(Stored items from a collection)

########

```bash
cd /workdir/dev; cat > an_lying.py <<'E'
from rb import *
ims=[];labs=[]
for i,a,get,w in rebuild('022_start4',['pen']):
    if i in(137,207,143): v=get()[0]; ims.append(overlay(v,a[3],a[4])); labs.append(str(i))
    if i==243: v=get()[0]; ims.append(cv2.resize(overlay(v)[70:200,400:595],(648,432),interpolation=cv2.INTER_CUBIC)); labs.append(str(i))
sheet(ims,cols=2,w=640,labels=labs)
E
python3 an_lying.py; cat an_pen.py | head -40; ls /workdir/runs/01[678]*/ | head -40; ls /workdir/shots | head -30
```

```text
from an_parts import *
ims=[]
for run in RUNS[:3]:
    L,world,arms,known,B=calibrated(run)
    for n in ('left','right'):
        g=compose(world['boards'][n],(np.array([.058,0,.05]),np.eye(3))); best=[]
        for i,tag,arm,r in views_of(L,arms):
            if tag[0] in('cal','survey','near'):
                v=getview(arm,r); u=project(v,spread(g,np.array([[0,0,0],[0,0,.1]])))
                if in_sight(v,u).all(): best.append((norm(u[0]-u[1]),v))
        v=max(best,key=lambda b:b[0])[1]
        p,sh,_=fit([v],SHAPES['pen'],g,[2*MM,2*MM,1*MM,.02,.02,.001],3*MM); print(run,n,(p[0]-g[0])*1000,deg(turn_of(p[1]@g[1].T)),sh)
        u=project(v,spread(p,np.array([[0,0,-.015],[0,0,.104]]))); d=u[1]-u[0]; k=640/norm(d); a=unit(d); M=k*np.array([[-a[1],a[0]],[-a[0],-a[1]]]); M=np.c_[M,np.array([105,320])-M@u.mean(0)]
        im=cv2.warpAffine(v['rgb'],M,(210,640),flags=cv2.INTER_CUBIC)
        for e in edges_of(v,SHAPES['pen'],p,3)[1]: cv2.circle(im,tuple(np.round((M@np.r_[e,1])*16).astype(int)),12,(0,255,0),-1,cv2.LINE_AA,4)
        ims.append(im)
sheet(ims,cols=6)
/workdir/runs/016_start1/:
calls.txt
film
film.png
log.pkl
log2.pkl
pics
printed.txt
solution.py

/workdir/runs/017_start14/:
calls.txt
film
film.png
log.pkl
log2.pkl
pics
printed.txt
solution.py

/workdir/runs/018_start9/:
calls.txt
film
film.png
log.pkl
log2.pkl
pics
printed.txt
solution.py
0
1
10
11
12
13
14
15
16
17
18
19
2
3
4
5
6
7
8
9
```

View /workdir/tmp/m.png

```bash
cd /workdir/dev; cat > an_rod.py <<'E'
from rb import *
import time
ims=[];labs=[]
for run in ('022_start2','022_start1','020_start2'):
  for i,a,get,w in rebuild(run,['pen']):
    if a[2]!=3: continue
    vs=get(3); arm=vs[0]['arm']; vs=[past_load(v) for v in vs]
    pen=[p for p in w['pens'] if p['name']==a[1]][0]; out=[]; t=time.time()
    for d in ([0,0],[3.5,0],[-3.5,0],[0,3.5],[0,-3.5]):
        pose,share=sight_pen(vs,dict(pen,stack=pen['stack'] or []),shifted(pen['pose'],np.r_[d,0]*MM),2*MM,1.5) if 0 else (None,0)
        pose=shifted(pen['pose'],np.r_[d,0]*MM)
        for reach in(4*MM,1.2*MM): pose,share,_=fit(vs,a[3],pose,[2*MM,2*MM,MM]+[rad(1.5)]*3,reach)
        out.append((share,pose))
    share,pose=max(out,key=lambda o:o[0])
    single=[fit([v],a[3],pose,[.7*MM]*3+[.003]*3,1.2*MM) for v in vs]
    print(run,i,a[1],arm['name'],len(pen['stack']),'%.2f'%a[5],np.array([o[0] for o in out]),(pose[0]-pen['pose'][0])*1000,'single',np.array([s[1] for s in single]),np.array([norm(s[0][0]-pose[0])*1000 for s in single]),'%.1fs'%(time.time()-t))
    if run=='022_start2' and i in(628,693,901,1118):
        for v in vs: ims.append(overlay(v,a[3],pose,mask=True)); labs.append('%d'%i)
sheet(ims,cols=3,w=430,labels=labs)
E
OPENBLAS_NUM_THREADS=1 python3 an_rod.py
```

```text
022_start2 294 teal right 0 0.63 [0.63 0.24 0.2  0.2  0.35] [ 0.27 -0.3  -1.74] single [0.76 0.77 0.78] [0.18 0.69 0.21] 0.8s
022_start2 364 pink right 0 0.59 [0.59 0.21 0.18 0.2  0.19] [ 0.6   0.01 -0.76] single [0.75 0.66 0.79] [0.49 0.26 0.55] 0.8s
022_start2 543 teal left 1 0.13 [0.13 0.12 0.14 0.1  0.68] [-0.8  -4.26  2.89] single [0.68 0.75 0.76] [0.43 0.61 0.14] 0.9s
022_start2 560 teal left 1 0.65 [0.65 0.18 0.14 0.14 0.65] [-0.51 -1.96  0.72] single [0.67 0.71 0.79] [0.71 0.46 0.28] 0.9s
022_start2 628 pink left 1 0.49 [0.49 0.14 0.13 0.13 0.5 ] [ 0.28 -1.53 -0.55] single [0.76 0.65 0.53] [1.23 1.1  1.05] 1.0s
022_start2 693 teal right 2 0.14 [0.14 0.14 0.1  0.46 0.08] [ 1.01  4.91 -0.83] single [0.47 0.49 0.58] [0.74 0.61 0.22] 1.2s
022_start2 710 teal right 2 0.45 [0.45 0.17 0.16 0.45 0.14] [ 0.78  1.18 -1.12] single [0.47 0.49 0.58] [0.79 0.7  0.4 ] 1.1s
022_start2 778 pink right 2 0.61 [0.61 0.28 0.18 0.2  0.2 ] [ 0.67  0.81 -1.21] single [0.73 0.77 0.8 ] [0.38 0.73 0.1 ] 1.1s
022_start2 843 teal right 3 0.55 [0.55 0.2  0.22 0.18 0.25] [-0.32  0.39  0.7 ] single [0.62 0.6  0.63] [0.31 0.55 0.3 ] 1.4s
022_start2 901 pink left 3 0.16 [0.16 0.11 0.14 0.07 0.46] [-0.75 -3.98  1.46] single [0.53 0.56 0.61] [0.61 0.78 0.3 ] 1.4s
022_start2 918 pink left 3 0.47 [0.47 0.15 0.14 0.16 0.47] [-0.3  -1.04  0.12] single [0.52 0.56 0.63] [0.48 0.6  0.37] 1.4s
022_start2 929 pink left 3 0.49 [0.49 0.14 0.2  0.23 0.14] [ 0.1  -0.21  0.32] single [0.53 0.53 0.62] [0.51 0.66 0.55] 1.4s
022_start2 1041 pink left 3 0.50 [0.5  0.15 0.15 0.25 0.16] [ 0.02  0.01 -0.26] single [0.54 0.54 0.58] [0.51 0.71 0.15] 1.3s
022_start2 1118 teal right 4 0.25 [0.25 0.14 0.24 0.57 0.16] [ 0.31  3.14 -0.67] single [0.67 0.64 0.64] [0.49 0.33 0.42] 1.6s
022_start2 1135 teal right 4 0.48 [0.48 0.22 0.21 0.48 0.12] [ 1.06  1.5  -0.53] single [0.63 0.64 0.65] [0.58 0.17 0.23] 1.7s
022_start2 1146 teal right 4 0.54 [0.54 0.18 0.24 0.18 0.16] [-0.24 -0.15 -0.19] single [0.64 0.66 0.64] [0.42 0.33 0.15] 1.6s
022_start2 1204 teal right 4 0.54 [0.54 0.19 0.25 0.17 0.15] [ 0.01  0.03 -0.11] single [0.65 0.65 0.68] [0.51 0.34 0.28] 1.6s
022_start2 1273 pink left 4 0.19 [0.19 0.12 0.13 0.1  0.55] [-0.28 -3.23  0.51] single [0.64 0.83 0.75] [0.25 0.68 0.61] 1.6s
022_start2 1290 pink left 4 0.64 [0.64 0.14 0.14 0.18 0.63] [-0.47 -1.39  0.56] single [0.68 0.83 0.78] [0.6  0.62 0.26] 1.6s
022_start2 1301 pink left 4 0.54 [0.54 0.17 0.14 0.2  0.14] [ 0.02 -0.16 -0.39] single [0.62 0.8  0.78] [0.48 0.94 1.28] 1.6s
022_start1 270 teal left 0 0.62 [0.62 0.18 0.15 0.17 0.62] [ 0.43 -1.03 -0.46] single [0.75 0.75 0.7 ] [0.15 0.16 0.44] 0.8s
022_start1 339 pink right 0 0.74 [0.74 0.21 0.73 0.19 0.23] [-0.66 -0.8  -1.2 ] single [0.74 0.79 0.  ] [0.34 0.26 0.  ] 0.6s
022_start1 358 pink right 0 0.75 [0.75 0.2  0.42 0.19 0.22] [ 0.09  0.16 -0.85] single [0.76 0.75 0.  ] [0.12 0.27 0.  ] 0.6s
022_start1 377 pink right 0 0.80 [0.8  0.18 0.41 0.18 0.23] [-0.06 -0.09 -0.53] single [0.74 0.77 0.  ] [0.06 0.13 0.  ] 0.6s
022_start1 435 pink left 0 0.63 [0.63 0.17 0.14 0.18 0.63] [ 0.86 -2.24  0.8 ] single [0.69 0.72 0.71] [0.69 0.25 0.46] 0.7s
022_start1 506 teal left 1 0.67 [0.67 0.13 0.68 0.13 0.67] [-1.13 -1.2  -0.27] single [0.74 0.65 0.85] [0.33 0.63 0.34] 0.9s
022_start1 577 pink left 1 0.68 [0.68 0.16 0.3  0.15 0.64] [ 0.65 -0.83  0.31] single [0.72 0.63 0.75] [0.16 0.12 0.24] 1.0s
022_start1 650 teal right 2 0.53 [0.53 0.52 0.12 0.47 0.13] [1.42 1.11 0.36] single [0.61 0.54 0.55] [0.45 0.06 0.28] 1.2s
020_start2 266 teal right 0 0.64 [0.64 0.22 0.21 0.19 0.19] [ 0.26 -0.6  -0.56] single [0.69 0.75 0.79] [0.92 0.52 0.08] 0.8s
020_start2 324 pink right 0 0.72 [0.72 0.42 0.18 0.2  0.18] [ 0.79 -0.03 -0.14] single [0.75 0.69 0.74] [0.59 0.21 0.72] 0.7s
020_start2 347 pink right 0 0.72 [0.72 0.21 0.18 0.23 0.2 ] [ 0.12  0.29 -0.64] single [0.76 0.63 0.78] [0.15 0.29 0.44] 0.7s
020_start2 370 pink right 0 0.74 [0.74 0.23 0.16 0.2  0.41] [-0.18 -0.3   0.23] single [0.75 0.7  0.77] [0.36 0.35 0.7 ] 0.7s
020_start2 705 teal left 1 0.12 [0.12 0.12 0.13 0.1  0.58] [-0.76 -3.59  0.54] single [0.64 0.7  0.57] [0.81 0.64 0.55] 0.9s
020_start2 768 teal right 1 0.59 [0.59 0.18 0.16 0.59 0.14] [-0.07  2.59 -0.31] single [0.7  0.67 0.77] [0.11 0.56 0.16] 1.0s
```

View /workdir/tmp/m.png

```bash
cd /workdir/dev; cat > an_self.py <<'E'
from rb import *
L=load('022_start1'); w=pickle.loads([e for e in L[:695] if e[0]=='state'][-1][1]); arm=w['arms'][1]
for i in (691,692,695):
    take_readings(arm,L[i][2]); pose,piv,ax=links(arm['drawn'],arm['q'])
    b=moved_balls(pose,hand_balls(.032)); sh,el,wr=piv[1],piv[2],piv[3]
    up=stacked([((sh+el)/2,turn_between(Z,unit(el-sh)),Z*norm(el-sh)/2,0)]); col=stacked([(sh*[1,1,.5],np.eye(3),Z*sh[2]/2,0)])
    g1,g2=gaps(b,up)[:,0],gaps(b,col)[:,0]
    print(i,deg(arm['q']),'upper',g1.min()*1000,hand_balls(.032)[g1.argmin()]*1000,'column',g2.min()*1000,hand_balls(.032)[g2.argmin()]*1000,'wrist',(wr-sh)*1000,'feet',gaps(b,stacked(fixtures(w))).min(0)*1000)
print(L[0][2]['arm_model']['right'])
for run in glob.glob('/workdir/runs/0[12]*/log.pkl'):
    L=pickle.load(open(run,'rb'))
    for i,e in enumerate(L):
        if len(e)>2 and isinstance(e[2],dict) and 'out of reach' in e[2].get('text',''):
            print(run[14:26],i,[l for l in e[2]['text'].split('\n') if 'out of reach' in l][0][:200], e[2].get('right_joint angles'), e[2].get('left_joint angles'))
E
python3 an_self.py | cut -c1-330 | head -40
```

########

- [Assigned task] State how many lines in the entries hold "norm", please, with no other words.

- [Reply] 4